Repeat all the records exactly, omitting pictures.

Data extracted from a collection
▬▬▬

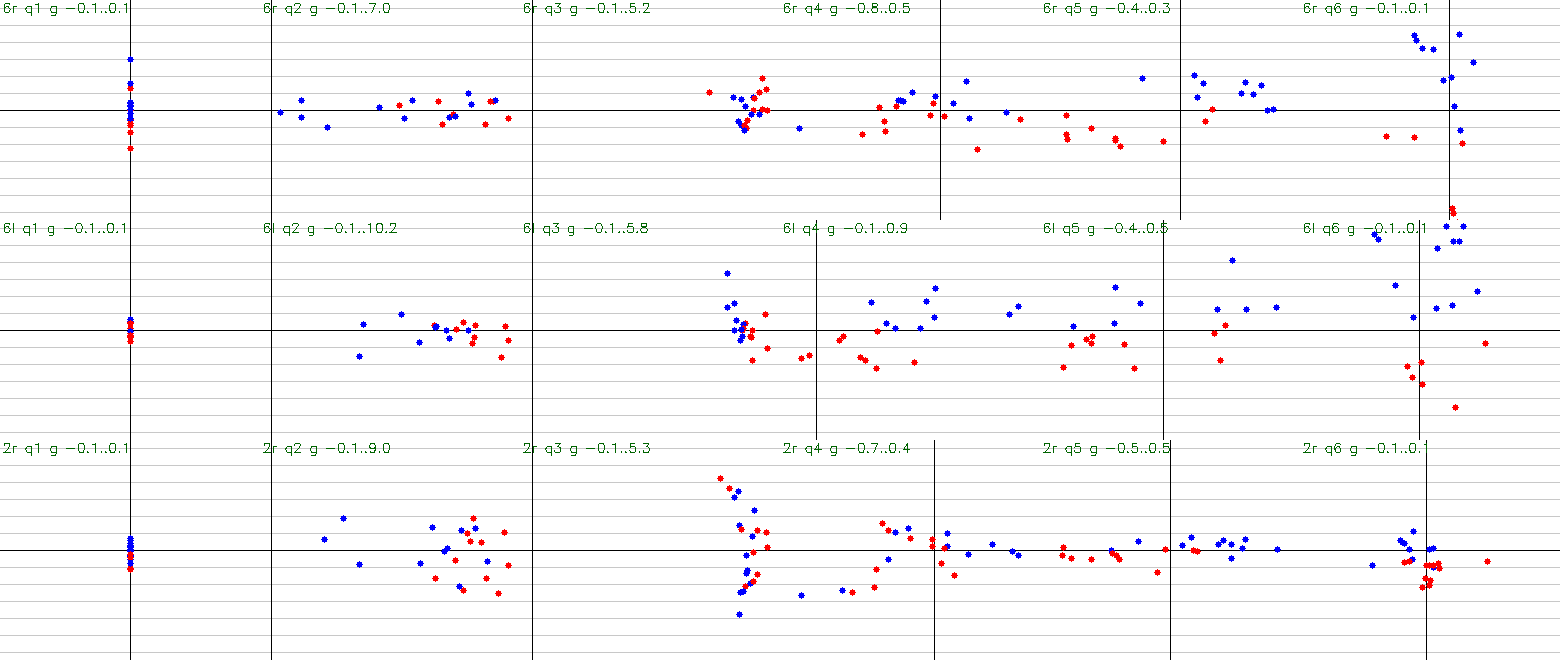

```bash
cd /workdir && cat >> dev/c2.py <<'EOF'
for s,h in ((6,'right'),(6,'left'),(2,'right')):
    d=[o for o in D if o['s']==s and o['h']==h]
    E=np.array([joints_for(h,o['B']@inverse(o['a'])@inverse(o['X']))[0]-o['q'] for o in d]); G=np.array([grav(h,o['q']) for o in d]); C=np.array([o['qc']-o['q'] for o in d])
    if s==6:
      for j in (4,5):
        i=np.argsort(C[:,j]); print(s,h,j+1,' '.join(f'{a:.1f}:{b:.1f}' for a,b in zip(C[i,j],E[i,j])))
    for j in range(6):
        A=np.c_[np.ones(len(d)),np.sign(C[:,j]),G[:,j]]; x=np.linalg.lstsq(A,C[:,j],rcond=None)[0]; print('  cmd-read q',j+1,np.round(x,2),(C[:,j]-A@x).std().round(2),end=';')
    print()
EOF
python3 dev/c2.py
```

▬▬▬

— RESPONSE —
```bash
cd /workdir && cat >> dev/c2.py <<'EOF'
for s,h in ((6,'right'),(6,'left'),(2,'right')):
    d=[o for o in D if o['s']==s and o['h']==h]
    E=np.array([joints_for(h,o['B']@inverse(o['a'])@inverse(o['X']))[0]-o['q'] for o in d]); G=np.array([grav(h,o['q']) for o in d]); C=np.array([o['qc']-o['q'] for o in d])
    if s==6:
      for j in (4,5):
        i=np.argsort(C[:,j]); print(s,h,j+1,' '.join(f'{a:.1f}:{b:.1f}' for a,b in zip(C[i,j],E[i,j])))
    for j in range(6):
        A=np.c_[np.ones(len(d)),np.sign(C[:,j]),G[:,j]]; x=np.linalg.lstsq(A,C[:,j],rcond=None)[0]; print('  cmd-read q',j+1,np.round(x,2),(C[:,j]-A@x).std().round(2),end=';')
    print()
EOF
python3 dev/c2.py
```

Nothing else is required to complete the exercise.